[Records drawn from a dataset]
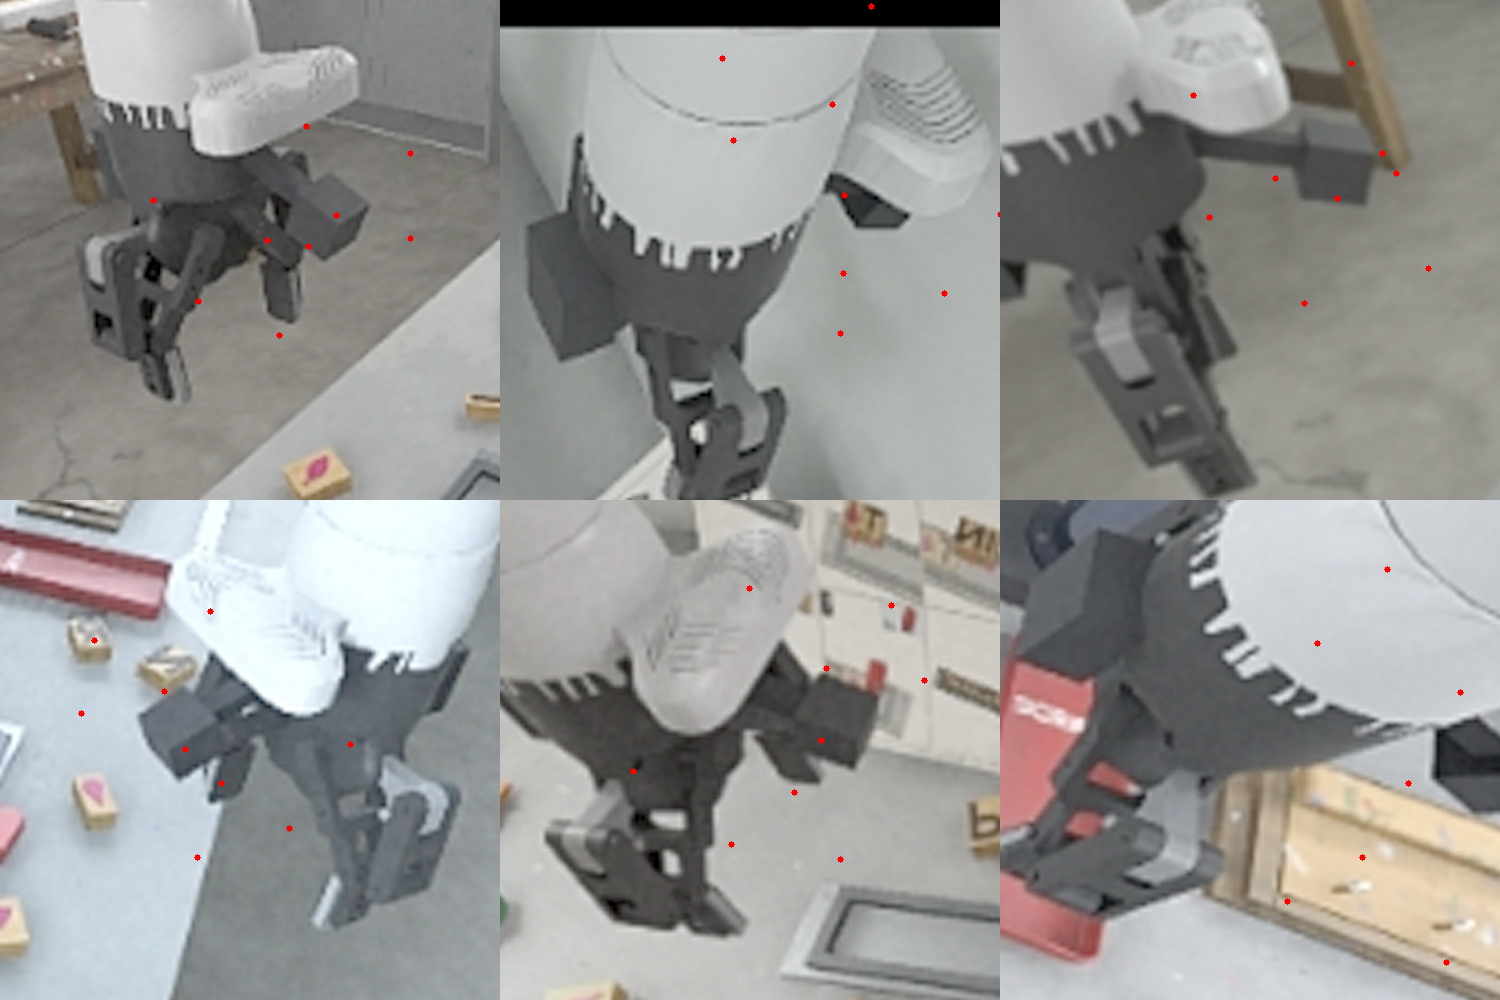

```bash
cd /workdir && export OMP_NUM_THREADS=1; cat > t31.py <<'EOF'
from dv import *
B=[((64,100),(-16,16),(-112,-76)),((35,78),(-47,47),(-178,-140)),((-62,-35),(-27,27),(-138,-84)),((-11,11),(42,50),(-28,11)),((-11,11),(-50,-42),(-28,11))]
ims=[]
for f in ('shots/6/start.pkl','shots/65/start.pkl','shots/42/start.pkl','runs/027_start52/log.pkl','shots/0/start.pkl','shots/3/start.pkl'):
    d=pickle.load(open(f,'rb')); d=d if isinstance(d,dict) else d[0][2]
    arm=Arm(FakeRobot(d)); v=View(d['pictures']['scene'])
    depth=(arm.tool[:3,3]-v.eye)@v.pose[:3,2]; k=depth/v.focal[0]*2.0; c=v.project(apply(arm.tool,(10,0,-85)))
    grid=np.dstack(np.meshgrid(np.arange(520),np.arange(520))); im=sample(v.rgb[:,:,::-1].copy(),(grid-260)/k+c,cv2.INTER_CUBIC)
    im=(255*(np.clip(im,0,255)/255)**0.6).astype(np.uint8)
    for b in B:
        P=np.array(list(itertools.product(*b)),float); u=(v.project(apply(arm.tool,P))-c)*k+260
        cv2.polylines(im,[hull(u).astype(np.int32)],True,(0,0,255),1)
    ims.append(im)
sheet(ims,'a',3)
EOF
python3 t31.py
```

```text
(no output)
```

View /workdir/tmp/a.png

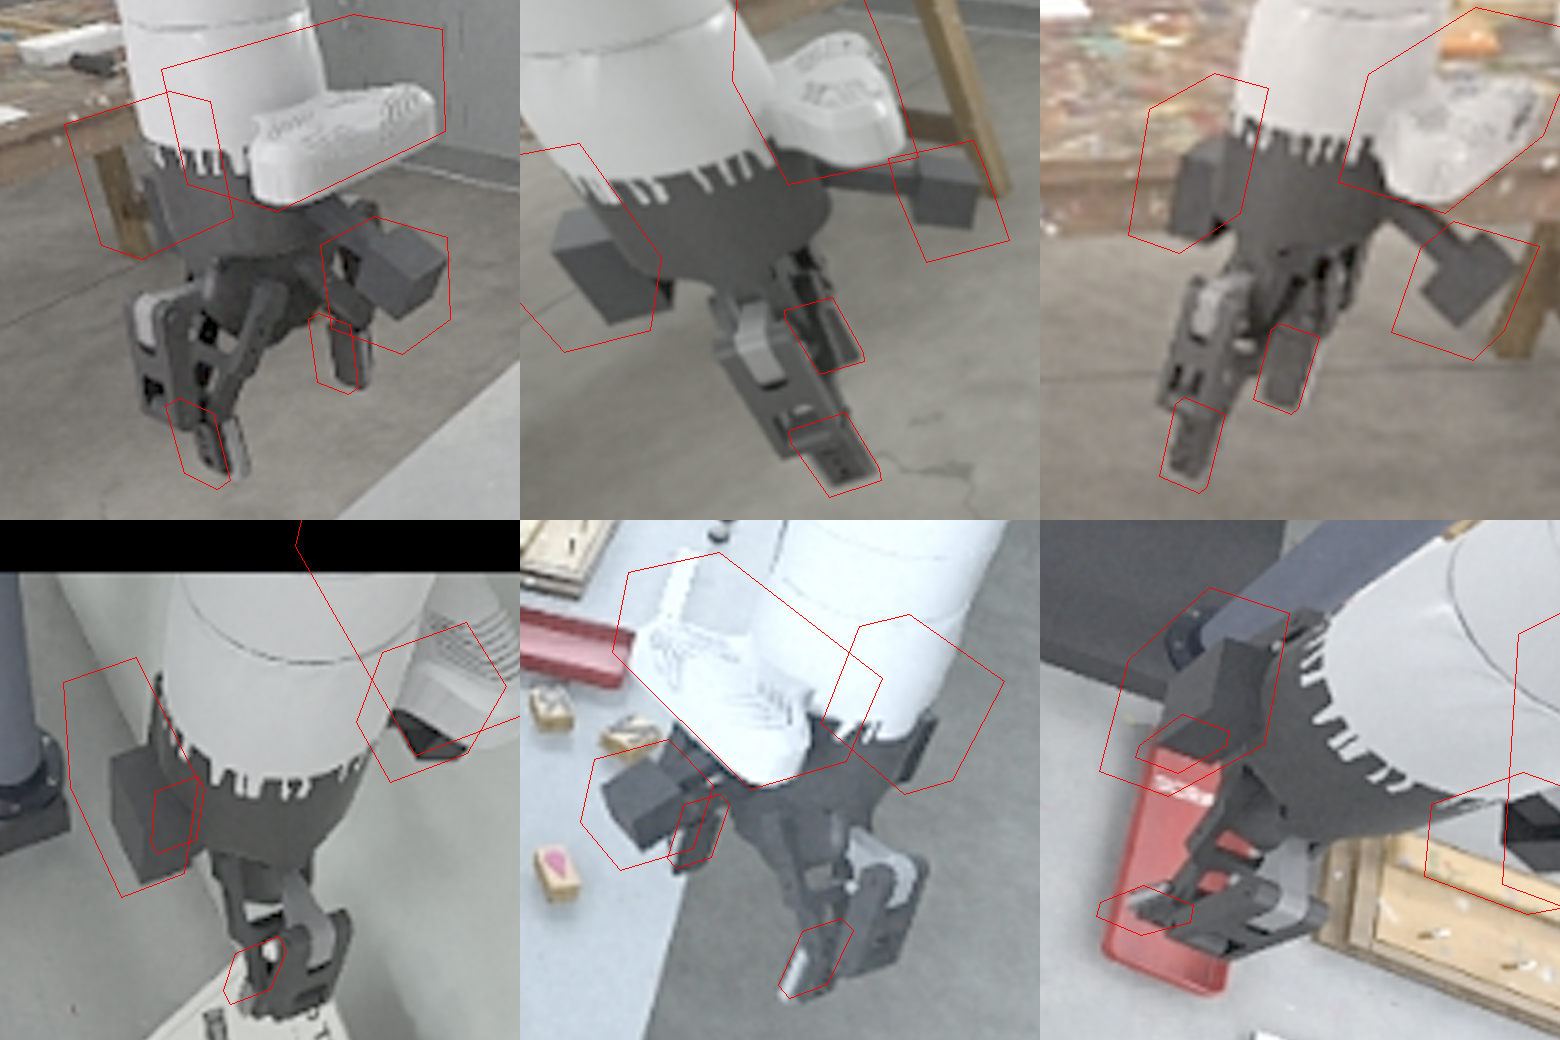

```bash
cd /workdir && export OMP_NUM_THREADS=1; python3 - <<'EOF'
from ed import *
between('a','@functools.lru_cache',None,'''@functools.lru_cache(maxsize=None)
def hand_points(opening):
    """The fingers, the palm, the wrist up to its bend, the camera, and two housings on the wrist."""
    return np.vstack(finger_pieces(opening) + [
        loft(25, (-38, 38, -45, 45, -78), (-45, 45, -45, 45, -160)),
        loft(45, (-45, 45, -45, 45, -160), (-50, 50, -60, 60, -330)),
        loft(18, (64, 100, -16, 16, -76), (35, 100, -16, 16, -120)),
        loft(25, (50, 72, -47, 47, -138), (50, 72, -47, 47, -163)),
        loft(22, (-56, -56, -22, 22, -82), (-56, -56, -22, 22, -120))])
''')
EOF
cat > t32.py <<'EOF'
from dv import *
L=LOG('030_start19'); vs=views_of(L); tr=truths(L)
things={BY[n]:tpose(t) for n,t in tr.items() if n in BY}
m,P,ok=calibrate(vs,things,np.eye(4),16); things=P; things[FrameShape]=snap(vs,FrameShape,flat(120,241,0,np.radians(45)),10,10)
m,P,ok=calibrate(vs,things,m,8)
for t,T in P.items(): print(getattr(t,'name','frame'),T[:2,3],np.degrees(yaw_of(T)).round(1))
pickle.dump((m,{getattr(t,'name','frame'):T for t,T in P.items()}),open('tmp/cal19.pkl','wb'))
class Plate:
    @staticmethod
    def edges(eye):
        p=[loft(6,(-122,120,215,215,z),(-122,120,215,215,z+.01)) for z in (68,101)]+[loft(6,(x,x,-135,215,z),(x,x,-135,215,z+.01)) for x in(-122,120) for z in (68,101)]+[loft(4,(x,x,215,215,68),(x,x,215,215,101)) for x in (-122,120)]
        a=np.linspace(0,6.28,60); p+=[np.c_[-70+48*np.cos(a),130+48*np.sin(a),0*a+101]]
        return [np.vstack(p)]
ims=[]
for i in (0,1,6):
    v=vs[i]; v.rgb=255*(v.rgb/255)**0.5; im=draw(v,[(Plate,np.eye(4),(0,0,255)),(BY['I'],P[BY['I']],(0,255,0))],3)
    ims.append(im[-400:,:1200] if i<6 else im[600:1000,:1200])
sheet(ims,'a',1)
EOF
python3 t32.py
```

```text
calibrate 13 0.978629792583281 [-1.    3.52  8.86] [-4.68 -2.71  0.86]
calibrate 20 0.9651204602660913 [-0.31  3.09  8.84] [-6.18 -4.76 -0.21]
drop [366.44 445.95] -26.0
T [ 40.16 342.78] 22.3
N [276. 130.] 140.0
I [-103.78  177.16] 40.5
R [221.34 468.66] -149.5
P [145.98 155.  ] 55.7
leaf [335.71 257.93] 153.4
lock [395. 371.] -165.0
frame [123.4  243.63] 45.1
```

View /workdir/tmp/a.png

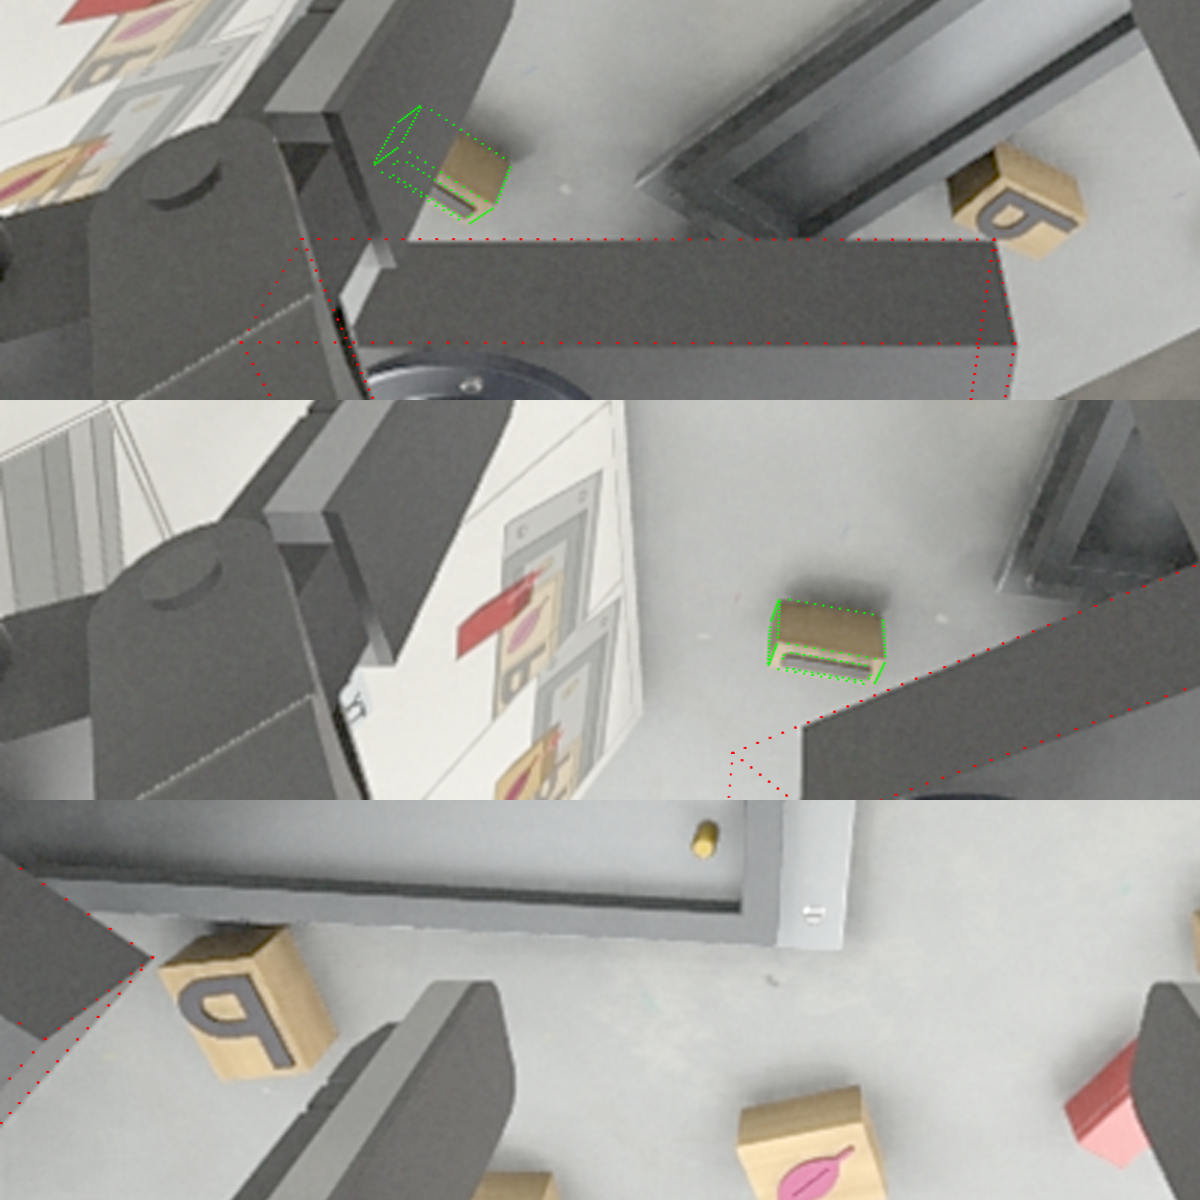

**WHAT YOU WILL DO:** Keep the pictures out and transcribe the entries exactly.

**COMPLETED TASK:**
```bash
cd /workdir && export OMP_NUM_THREADS=1; cat > t31.py <<'EOF'
from dv import *
B=[((64,100),(-16,16),(-112,-76)),((35,78),(-47,47),(-178,-140)),((-62,-35),(-27,27),(-138,-84)),((-11,11),(42,50),(-28,11)),((-11,11),(-50,-42),(-28,11))]
ims=[]
for f in ('shots/6/start.pkl','shots/65/start.pkl','shots/42/start.pkl','runs/027_start52/log.pkl','shots/0/start.pkl','shots/3/start.pkl'):
    d=pickle.load(open(f,'rb')); d=d if isinstance(d,dict) else d[0][2]
    arm=Arm(FakeRobot(d)); v=View(d['pictures']['scene'])
    depth=(arm.tool[:3,3]-v.eye)@v.pose[:3,2]; k=depth/v.focal[0]*2.0; c=v.project(apply(arm.tool,(10,0,-85)))
    grid=np.dstack(np.meshgrid(np.arange(520),np.arange(520))); im=sample(v.rgb[:,:,::-1].copy(),(grid-260)/k+c,cv2.INTER_CUBIC)
    im=(255*(np.clip(im,0,255)/255)**0.6).astype(np.uint8)
    for b in B:
        P=np.array(list(itertools.product(*b)),float); u=(v.project(apply(arm.tool,P))-c)*k+260
        cv2.polylines(im,[hull(u).astype(np.int32)],True,(0,0,255),1)
    ims.append(im)
sheet(ims,'a',3)
EOF
python3 t31.py
```

```text
(no output)
```

View /workdir/tmp/a.png


```bash
cd /workdir && export OMP_NUM_THREADS=1; python3 - <<'EOF'
from ed import *
between('a','@functools.lru_cache',None,'''@functools.lru_cache(maxsize=None)
def hand_points(opening):
    """The fingers, the palm, the wrist up to its bend, the camera, and two housings on the wrist."""
    return np.vstack(finger_pieces(opening) + [
        loft(25, (-38, 38, -45, 45, -78), (-45, 45, -45, 45, -160)),
        loft(45, (-45, 45, -45, 45, -160), (-50, 50, -60, 60, -330)),
        loft(18, (64, 100, -16, 16, -76), (35, 100, -16, 16, -120)),
        loft(25, (50, 72, -47, 47, -138), (50, 72, -47, 47, -163)),
        loft(22, (-56, -56, -22, 22, -82), (-56, -56, -22, 22, -120))])
''')
EOF
cat > t32.py <<'EOF'
from dv import *
L=LOG('030_start19'); vs=views_of(L); tr=truths(L)
things={BY[n]:tpose(t) for n,t in tr.items() if n in BY}
m,P,ok=calibrate(vs,things,np.eye(4),16); things=P; things[FrameShape]=snap(vs,FrameShape,flat(120,241,0,np.radians(45)),10,10)
m,P,ok=calibrate(vs,things,m,8)
for t,T in P.items(): print(getattr(t,'name','frame'),T[:2,3],np.degrees(yaw_of(T)).round(1))
pickle.dump((m,{getattr(t,'name','frame'):T for t,T in P.items()}),open('tmp/cal19.pkl','wb'))
class Plate:
    @staticmethod
    def edges(eye):
        p=[loft(6,(-122,120,215,215,z),(-122,120,215,215,z+.01)) for z in (68,101)]+[loft(6,(x,x,-135,215,z),(x,x,-135,215,z+.01)) for x in(-122,120) for z in (68,101)]+[loft(4,(x,x,215,215,68),(x,x,215,215,101)) for x in (-122,120)]
        a=np.linspace(0,6.28,60); p+=[np.c_[-70+48*np.cos(a),130+48*np.sin(a),0*a+101]]
        return [np.vstack(p)]
ims=[]
for i in (0,1,6):
    v=vs[i]; v.rgb=255*(v.rgb/255)**0.5; im=draw(v,[(Plate,np.eye(4),(0,0,255)),(BY['I'],P[BY['I']],(0,255,0))],3)
    ims.append(im[-400:,:1200] if i<6 else im[600:1000,:1200])
sheet(ims,'a',1)
EOF
python3 t32.py
```

```text
calibrate 13 0.978629792583281 [-1.    3.52  8.86] [-4.68 -2.71  0.86]
calibrate 20 0.9651204602660913 [-0.31  3.09  8.84] [-6.18 -4.76 -0.21]
drop [366.44 445.95] -26.0
T [ 40.16 342.78] 22.3
N [276. 130.] 140.0
I [-103.78  177.16] 40.5
R [221.34 468.66] -149.5
P [145.98 155.  ] 55.7
leaf [335.71 257.93] 153.4
lock [395. 371.] -165.0
frame [123.4  243.63] 45.1
```

View /workdir/tmp/a.png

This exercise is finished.